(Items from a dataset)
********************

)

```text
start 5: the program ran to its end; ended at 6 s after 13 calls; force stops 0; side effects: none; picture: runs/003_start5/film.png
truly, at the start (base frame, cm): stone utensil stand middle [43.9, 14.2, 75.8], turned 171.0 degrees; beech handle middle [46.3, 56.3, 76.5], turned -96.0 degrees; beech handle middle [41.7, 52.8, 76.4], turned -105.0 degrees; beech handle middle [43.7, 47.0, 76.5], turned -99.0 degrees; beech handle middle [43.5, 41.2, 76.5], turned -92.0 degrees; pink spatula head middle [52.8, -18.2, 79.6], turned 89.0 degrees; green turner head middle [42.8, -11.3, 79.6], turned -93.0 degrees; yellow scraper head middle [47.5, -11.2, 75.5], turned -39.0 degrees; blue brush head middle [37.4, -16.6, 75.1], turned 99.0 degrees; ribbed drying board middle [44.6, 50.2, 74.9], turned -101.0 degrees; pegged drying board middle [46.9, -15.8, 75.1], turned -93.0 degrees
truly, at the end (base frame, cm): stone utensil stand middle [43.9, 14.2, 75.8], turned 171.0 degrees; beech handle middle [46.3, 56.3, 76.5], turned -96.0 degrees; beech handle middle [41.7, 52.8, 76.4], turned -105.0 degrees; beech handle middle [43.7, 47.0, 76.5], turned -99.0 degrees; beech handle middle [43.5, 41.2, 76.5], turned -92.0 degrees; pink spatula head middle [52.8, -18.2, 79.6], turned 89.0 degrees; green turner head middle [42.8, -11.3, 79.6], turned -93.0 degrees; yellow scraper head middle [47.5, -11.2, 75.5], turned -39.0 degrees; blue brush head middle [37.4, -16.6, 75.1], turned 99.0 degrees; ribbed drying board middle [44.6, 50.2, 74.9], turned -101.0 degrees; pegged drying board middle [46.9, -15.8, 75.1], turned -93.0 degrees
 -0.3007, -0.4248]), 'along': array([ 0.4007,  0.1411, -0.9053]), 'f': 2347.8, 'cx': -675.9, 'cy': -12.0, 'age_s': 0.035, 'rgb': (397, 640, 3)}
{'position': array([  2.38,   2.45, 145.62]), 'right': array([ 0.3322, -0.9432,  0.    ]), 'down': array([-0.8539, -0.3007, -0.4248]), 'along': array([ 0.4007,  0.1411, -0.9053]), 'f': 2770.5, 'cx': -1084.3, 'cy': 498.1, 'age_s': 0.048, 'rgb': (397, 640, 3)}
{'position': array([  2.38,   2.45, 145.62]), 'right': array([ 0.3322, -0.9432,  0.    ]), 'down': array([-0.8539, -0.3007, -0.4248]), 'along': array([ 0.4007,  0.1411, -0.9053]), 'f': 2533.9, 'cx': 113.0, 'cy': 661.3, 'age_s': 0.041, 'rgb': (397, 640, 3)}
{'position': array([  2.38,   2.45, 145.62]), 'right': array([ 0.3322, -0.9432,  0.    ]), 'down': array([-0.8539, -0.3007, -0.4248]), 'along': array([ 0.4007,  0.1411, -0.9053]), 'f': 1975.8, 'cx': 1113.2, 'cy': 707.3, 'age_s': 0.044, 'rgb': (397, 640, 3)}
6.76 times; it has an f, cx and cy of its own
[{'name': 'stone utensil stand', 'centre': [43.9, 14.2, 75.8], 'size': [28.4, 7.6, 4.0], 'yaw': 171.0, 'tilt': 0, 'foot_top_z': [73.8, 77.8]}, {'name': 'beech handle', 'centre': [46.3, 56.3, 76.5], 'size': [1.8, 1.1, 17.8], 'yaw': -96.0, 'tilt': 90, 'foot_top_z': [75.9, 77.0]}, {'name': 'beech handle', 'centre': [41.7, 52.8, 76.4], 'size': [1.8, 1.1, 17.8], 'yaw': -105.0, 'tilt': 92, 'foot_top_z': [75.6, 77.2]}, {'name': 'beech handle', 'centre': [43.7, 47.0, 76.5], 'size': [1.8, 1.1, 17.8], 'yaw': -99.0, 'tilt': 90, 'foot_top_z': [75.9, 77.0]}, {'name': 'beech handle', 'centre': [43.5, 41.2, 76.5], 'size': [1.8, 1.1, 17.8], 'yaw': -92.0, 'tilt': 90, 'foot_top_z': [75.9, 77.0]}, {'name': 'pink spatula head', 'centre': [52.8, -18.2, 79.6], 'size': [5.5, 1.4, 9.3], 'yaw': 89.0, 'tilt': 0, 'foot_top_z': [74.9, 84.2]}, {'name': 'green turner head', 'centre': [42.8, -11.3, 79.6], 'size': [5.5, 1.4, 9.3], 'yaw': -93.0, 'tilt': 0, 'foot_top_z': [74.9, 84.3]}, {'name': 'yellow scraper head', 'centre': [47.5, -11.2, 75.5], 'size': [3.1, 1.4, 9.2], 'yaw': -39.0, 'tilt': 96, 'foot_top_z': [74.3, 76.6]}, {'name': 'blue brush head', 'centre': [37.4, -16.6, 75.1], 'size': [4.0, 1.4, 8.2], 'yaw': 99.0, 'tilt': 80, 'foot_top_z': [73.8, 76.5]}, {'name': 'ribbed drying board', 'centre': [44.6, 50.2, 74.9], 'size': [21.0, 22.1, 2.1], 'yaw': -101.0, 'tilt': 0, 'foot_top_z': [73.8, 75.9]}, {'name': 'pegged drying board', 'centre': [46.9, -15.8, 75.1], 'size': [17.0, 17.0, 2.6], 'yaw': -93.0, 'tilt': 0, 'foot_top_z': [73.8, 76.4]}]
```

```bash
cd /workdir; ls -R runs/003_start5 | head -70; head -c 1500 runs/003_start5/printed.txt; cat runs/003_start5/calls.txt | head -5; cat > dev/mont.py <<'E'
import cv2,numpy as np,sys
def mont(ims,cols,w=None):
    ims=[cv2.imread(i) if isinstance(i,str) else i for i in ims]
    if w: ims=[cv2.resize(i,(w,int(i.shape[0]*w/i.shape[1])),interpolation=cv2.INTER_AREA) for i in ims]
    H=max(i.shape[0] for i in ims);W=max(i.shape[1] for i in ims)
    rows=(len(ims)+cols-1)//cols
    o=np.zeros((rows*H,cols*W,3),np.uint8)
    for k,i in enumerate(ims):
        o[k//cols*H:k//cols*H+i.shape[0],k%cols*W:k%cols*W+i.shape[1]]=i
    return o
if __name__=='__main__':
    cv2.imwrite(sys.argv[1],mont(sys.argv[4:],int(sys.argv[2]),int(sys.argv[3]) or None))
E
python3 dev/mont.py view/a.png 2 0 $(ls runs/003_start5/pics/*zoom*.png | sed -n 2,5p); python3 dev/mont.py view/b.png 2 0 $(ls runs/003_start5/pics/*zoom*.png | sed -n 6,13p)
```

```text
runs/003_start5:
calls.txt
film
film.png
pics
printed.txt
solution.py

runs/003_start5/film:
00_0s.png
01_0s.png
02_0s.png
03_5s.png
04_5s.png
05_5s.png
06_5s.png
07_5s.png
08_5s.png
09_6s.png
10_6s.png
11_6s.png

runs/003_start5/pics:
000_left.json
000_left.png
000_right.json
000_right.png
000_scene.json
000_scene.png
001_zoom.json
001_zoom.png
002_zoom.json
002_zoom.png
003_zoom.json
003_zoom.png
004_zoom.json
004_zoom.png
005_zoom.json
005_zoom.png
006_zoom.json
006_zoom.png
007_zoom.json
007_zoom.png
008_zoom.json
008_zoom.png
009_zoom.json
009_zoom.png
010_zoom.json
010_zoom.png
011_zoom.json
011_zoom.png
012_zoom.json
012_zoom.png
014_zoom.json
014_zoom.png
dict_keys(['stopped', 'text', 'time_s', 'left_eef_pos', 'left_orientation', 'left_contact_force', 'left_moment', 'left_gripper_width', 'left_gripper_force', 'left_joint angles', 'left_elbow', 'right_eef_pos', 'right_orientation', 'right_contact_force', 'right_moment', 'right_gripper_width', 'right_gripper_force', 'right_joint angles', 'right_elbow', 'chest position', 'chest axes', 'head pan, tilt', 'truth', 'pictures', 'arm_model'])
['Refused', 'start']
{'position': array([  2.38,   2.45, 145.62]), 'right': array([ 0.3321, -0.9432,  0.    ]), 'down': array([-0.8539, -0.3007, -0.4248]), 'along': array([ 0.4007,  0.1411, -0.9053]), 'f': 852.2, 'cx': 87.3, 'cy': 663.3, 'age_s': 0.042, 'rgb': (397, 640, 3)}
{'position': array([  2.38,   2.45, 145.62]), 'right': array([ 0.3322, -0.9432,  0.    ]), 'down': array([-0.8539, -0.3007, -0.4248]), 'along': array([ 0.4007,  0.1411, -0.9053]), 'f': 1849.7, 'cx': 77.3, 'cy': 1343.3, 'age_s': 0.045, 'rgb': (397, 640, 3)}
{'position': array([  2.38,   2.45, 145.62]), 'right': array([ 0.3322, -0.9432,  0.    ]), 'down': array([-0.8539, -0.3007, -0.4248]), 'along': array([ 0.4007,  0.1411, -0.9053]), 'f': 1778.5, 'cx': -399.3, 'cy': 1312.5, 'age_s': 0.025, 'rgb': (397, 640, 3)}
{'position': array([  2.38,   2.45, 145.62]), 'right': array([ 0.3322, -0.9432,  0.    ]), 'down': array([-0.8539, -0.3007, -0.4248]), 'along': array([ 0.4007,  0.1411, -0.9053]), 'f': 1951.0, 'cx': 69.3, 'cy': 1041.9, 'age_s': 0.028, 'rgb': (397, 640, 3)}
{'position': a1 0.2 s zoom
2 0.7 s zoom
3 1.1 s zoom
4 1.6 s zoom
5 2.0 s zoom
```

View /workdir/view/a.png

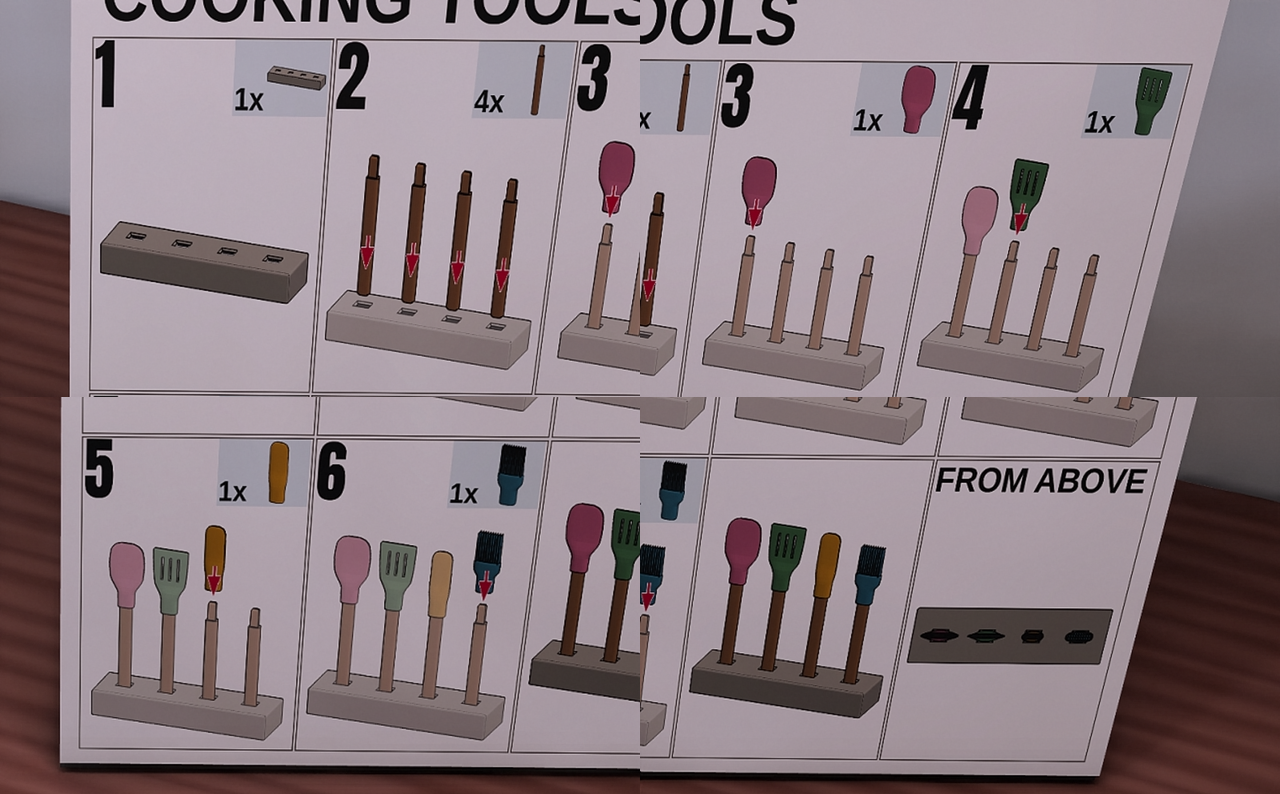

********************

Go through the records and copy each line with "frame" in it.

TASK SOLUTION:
truly, at the start (base frame, cm): stone utensil stand middle [43.9, 14.2, 75.8], turned 171.0 degrees; beech handle middle [46.3, 56.3, 76.5], turned -96.0 degrees; beech handle middle [41.7, 52.8, 76.4], turned -105.0 degrees; beech handle middle [43.7, 47.0, 76.5], turned -99.0 degrees; beech handle middle [43.5, 41.2, 76.5], turned -92.0 degrees; pink spatula head middle [52.8, -18.2, 79.6], turned 89.0 degrees; green turner head middle [42.8, -11.3, 79.6], turned -93.0 degrees; yellow scraper head middle [47.5, -11.2, 75.5], turned -39.0 degrees; blue brush head middle [37.4, -16.6, 75.1], turned 99.0 degrees; ribbed drying board middle [44.6, 50.2, 74.9], turned -101.0 degrees; pegged drying board middle [46.9, -15.8, 75.1], turned -93.0 degrees
truly, at the end (base frame, cm): stone utensil stand middle [43.9, 14.2, 75.8], turned 171.0 degrees; beech handle middle [46.3, 56.3, 76.5], turned -96.0 degrees; beech handle middle [41.7, 52.8, 76.4], turned -105.0 degrees; beech handle middle [43.7, 47.0, 76.5], turned -99.0 degrees; beech handle middle [43.5, 41.2, 76.5], turned -92.0 degrees; pink spatula head middle [52.8, -18.2, 79.6], turned 89.0 degrees; green turner head middle [42.8, -11.3, 79.6], turned -93.0 degrees; yellow scraper head middle [47.5, -11.2, 75.5], turned -39.0 degrees; blue brush head middle [37.4, -16.6, 75.1], turned 99.0 degrees; ribbed drying board middle [44.6, 50.2, 74.9], turned -101.0 degrees; pegged drying board middle [46.9, -15.8, 75.1], turned -93.0 degrees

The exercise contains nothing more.